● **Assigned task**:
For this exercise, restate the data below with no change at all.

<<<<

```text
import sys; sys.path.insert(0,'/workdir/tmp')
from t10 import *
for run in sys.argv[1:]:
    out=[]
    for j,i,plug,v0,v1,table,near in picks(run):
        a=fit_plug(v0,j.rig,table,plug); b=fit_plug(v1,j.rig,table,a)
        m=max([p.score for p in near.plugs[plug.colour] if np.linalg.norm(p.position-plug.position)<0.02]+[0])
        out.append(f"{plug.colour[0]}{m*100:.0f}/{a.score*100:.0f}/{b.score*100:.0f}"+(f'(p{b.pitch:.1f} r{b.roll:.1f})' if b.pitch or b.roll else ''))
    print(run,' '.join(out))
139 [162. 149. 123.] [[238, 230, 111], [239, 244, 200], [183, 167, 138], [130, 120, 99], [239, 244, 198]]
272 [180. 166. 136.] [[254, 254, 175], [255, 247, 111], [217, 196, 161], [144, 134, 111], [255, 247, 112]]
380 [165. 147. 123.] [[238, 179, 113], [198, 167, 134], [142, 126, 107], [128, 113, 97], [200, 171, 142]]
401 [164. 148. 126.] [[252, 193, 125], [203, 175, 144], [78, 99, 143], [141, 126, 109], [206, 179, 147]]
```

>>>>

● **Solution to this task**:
```text
import sys; sys.path.insert(0,'/workdir/tmp')
from t10 import *
for run in sys.argv[1:]:
    out=[]
    for j,i,plug,v0,v1,table,near in picks(run):
        a=fit_plug(v0,j.rig,table,plug); b=fit_plug(v1,j.rig,table,a)
        m=max([p.score for p in near.plugs[plug.colour] if np.linalg.norm(p.position-plug.position)<0.02]+[0])
        out.append(f"{plug.colour[0]}{m*100:.0f}/{a.score*100:.0f}/{b.score*100:.0f}"+(f'(p{b.pitch:.1f} r{b.roll:.1f})' if b.pitch or b.roll else ''))
    print(run,' '.join(out))
139 [162. 149. 123.] [[238, 230, 111], [239, 244, 200], [183, 167, 138], [130, 120, 99], [239, 244, 198]]
272 [180. 166. 136.] [[254, 254, 175], [255, 247, 111], [217, 196, 161], [144, 134, 111], [255, 247, 112]]
380 [165. 147. 123.] [[238, 179, 113], [198, 167, 134], [142, 126, 107], [128, 113, 97], [200, 171, 142]]
401 [164. 148. 126.] [[252, 193, 125], [203, 175, 144], [78, 99, 143], [141, 126, 109], [206, 179, 147]]
```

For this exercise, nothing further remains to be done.